Le convoi se mit alors à rouler avec une rapidité vertigineuse. Des cris déchirèrent l’air, et la panique fut telle que la plupart des voyageurs affolés se précipitèrent sur la voie et furent réduits en miettes impalpables.

Lorsqu’après vingt-deux heures, le train s’arrêta enfin, on trouva le Captain Cap qui tranquillement assis sur un sac de maïs fumait sa pipe en lisant un vieux numéro du Herald

Je pense, citoyens, que de tels exploits se passent de commentaires. (Oui, oui, bravo !!!)

Si je vous conte ces choses, citoyens, si je vous conte ces choses stupéfiantes et si j’ajoute ensuite qu’à quelques années de là, ayant perdu son navire et sa cargaison dans les mers polaires, le Captain Cap sauva son équipage découragé et décimé par le scorbut, si je vous énumère rapidement quelques-unes des aventures du Captain, ce n’est pas, croyez-le bien, pour vous éblouir. C’est simplement pour vous montrer que cet homme qui est à la fois un marin, un savant et un philanthrope peut vaillamment conduire la barque dont vous avez résolu de lui confier la barre.

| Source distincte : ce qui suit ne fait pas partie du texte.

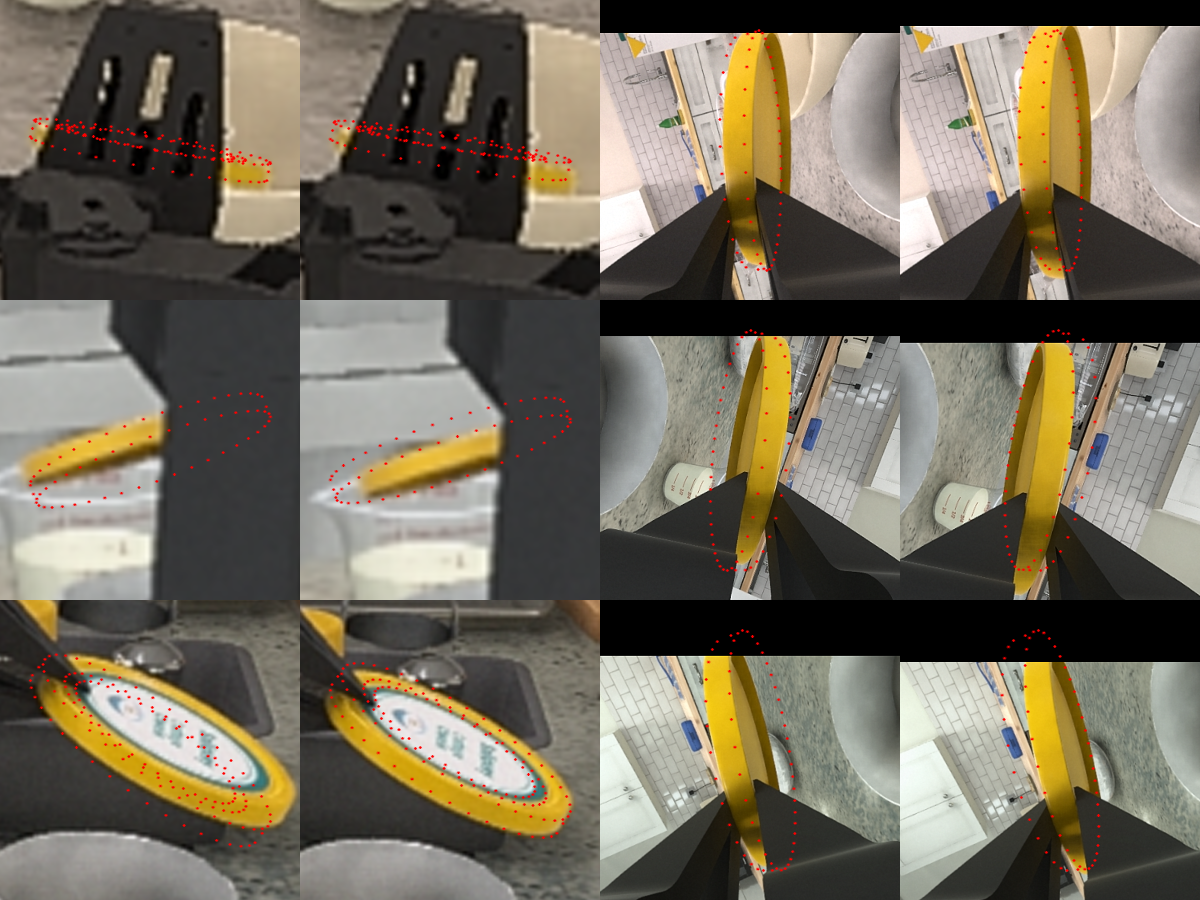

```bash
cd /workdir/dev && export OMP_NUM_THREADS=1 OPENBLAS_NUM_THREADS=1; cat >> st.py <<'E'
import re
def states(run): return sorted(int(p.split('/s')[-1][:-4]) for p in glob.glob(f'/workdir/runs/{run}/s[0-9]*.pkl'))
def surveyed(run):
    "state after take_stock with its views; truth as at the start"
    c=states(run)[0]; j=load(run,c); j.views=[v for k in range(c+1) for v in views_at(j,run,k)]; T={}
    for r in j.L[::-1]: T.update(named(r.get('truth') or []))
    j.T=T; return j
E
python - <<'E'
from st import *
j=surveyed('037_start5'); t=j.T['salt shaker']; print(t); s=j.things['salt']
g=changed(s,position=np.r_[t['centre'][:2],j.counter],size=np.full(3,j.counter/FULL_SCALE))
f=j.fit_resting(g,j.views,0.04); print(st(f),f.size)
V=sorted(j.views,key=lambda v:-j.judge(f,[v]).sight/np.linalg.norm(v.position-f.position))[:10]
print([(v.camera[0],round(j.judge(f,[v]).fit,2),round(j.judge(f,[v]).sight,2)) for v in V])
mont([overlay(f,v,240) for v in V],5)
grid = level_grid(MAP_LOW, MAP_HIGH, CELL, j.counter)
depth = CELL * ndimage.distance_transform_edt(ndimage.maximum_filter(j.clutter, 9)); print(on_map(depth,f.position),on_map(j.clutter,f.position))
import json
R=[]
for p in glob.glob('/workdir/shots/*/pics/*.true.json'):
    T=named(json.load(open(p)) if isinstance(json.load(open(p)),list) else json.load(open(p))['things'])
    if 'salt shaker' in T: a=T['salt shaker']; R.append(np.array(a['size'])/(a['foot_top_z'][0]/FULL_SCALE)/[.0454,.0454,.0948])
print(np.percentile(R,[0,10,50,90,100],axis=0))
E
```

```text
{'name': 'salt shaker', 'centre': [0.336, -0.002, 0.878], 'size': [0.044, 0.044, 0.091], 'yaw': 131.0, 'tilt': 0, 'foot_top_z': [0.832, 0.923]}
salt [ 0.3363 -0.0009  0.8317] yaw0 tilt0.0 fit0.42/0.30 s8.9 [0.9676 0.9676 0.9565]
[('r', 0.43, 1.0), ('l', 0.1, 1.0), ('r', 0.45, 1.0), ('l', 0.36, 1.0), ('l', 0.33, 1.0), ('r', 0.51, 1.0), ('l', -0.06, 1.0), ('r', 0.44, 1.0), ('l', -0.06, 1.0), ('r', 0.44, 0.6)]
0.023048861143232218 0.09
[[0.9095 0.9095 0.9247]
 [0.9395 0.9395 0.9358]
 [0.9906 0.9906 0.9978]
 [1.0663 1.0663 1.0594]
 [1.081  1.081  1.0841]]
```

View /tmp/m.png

Voilà l’homme que j’avais à vous présenter. Jugez-le, et interrogez-le.

Pour moi, je me retire persuadé que, dès à présent, vos voix lui sont acquises. (Applaudissements frénétiques.)


Le citoyen Paul Frény ayant ensuite énuméré les qualités artistiques du Captain Cap, et démontré en quelques mots, combien il serait avantageux pour un quartier d’artistes, d’avoir un tel représentant, d’une façon claire et précise le Captain Cap répond aux différentes questions qui lui sont successivement posées par les citoyens Quinel, Georges Albert, Brandimbourg etc.


Le citoyen Howard Symonds, demande à interroger le Captain en anglais au sujet de la question anti-européenne.

Le Captain répond alors qu’il est, malgré tout, un enfant de la vieille Europe, Parisien et Français. Ce qu’il veut combattre et anéantir, c’est la routine et les idées bureaucratiques qui sont la honte de l’Europe. (De nombreux applaudissements accueillent ces paroles.)


Le citoyen Brunais, interroge le Captain au sujet des fontaines d’eau chaude.

Le Captain répond en ces termes :

— Je ne suis pas, pour le moment du moins, partisan des fontaines d’eau chaude, attendu que je veux m’occuper du peuple et non le leurrer. On veut établir des fontaines d’eau chaude pour des gens qui n’ont pas de domicile ou qui, logeant dans des bouges, possèdent d’insuffisants mobiliers. L’eau chaude leur serait donc inutile puisqu’ils ne sauraient où la mettre. Avant d’éblouir le peuple en lui promettant de l’eau chaude, il faut donc lui fournir des récipients pour la recueillir. (Très bien, très bien ! Applaudissements unanimes.)


À onze heures et demie, le citoyen Maurice O’Reilly lève la séance. Une haie se forme sur l’avenue Trudaine et trois hurrahs sont poussés en l’honneur du Captain qui regagne sa voiture.

À ce moment, l’enthousiasme devient si considérable, qu’on dételle le cheval, et que la voiture du candidat est traînée par ses électeurs sur un parcours de 20 mètres.

Mais le Captain Cap se dérobe aux ovations.

En moins de temps qu’il n’en faut pour l’écrire, il saute dans un autre fiacre et le chapeau levé, il disparaît en criant :

— Plus de bureaucratie ! Plus de routine européenne ! Plus de sauvages blancs !


Le secrétaire du Comité,
Signé : Georges Auriol.

  1. M. Alphonse Allais ne se trouvait pas, en effet, à Paris ce jour-là. Si ses souvenirs sont exacts, il était en Normandie, mais — soyons justes avant tout — l’infâme bureaucratie n’avait rien à voir à ce déplacement.